Возможно, благодаря трудностям, с которыми его заполучили в России, к Токке относились иначе, чем к другим иностранным художникам. К нему обращались как к дворянину и приглашали на мероприятия, на которых присутствовали только самые заслуженные лица и дипломатический корпус. О своем присутствии на приеме иностранных послов он оставил память — живой маленький набросок с натуры мелом и индийскими чернилами. Этот набросок, запечатлевший одну из сценок в Зимнем дворце, хранится в «Кунстмузеуме» в Копенгагене. Но хотя к Токке и относились как к дворянину, придворный вышел из него не самый деликатный. На первом портрете Елизаветы, похоже, Токке не уделил должного внимания необходимости подправить короткий и довольно толстый нос императрицы; поскольку Шмидт, делая с портрета гравюру, эти изменения внес, разница в двух портретах заметно бросается в глаза.
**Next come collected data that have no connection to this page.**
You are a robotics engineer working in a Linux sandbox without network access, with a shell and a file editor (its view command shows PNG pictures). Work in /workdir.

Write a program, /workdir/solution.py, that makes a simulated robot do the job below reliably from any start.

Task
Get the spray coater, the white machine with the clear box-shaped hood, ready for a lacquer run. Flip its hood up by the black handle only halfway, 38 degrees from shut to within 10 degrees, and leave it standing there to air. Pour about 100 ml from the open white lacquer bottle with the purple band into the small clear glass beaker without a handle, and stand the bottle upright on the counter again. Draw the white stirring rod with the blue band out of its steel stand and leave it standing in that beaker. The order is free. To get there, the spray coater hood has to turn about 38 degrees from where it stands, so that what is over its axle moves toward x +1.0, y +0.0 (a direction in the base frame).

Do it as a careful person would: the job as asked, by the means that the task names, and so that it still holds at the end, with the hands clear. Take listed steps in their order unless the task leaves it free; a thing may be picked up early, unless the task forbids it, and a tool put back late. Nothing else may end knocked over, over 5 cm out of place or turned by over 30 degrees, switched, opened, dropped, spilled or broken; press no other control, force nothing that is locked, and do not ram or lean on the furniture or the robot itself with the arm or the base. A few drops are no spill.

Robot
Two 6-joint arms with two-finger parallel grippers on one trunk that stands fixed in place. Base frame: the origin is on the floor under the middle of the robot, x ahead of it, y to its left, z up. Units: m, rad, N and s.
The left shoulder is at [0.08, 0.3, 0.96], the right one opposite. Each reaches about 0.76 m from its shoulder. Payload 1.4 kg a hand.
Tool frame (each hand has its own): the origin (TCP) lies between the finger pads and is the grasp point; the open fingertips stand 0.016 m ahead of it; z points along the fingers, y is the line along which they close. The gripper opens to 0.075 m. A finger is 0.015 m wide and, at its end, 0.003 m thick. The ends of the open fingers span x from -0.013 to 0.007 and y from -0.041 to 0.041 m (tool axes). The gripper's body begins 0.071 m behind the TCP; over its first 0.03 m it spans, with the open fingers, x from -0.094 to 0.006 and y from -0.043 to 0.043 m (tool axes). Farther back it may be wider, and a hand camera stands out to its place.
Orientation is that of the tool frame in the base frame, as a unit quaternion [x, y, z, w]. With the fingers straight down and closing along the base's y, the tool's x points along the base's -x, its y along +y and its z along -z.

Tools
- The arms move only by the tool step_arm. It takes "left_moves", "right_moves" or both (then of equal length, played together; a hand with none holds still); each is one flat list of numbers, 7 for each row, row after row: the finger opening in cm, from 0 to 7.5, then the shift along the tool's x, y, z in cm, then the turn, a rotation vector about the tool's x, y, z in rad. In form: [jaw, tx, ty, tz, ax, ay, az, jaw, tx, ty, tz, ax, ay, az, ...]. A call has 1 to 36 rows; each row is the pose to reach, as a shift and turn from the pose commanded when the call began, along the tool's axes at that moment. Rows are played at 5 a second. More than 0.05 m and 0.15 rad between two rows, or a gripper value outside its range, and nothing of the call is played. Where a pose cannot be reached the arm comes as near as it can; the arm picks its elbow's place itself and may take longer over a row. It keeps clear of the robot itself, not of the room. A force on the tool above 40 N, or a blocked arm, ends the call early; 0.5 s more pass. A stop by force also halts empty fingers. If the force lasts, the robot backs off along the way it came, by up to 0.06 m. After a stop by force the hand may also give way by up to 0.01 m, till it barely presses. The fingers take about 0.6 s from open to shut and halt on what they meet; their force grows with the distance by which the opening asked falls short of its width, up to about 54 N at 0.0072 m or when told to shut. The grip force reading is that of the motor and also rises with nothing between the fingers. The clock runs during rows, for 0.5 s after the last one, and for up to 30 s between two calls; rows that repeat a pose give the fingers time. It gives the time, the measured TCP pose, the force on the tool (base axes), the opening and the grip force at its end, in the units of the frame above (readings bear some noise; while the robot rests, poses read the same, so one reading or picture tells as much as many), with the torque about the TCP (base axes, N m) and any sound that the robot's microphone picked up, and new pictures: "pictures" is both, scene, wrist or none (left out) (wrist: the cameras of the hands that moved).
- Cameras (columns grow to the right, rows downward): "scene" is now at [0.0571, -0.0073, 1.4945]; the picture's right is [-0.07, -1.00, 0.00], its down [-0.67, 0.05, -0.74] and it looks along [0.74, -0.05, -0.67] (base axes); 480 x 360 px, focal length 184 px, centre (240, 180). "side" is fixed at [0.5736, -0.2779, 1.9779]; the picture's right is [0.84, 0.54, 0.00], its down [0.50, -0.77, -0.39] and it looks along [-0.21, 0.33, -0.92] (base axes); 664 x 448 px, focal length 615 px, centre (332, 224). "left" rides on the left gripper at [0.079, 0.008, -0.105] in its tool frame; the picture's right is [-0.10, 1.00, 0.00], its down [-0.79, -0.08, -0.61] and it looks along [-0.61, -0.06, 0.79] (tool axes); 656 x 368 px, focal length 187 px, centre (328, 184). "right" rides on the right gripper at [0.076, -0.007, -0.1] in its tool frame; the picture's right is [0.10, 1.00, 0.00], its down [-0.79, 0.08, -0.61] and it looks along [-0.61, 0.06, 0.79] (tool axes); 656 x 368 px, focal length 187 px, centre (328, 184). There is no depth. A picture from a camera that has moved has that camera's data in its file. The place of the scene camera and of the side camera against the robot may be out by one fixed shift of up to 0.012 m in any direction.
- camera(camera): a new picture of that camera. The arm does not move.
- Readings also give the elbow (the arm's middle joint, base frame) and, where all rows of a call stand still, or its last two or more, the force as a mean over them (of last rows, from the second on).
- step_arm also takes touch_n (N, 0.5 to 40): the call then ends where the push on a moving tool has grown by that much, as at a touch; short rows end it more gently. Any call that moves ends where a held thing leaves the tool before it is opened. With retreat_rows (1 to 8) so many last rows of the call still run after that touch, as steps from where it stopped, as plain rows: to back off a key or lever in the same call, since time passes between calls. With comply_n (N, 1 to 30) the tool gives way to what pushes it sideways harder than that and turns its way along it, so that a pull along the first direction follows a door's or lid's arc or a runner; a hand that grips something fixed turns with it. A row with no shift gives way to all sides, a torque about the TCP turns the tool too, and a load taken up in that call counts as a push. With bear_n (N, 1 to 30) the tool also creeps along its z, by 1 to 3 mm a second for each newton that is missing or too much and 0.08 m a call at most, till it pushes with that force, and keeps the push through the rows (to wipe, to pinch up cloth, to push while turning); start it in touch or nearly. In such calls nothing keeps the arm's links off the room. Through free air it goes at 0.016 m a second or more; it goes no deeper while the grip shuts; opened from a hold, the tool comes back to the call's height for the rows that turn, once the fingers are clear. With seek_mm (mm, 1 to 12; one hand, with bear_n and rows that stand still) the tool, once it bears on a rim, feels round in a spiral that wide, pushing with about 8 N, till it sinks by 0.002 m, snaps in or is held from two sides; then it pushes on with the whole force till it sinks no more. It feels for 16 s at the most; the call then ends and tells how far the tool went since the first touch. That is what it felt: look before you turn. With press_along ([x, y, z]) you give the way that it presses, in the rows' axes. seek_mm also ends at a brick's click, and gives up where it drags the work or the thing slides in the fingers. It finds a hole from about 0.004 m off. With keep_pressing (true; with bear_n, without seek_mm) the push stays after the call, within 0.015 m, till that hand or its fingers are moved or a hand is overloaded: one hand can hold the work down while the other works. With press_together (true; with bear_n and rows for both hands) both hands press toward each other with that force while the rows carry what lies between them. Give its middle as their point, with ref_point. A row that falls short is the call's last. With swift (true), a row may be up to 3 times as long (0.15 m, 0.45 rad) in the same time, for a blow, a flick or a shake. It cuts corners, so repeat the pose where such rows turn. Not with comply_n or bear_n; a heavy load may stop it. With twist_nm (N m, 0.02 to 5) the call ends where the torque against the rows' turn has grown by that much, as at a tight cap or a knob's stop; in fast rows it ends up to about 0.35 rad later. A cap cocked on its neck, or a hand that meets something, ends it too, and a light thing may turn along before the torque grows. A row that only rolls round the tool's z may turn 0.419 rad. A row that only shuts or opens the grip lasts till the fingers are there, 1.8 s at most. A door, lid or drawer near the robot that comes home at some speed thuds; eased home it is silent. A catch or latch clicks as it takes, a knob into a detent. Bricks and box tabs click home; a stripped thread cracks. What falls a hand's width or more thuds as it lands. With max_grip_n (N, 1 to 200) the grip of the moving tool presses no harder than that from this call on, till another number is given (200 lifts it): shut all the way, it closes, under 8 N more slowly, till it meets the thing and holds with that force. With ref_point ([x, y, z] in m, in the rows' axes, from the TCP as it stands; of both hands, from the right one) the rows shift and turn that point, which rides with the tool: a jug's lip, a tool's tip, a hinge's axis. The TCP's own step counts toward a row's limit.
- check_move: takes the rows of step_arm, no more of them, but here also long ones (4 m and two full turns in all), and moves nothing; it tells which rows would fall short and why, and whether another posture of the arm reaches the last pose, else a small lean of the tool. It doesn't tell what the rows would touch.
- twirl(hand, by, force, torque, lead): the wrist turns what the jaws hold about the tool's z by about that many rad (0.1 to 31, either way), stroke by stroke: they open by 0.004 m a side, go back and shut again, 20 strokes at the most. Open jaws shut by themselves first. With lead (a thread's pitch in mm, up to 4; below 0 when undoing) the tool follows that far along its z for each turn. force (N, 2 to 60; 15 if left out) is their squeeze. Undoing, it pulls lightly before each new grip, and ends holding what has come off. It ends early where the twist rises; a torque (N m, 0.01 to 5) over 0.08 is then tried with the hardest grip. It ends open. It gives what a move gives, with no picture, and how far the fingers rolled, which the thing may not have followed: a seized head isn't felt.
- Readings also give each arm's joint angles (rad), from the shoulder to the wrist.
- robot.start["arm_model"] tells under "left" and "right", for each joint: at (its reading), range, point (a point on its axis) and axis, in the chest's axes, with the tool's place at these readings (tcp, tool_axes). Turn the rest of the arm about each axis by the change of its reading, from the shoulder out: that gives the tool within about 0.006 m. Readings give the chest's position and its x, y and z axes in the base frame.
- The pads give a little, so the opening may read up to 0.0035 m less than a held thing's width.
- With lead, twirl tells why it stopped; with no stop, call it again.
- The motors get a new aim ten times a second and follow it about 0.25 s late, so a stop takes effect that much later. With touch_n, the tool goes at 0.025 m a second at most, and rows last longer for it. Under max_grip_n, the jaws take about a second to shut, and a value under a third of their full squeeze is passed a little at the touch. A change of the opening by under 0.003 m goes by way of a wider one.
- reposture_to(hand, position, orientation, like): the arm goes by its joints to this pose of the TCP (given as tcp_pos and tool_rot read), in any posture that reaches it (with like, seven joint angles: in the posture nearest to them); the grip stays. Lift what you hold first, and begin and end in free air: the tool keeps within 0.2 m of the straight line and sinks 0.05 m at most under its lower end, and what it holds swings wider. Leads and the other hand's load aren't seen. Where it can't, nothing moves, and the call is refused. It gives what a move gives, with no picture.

Токке покинул Санкт-Петербург в сентябре 1758-го, но по пути в Париж задержался в Копенгагене для того, чтобы нарисовать портрет короля Голландии. Перед тем как он уехал, Елизавета подарила ему кольцо с бриллиантом, а его жене — табакерку для нюхательного табака. Визит Токке в Россию оставил большой след. У него было много учеников. Для развития художественной школы в России его пребывание в Санкт-Петербурге имело весьма важное значение.

Примерно в то же время, когда Токке прибыл в Санкт-Петербург, в Россию из Парижа отправился молодой художник двадцати восьми лет по имени Луи Жозеф Морис. О нем мало известно, за исключением того, что в России он довольно быстро завоевал такую репутацию, что стал называть себя «первым художником императрицы Елизаветы», и что он организовал несколько празднеств во время коронации Екатерины и нарисовал ее портрет. Морис вернулся в Париж примерно в 1780 году и, по всей видимости, в дальнейшем работал в Версале для Марии-Антуанетты.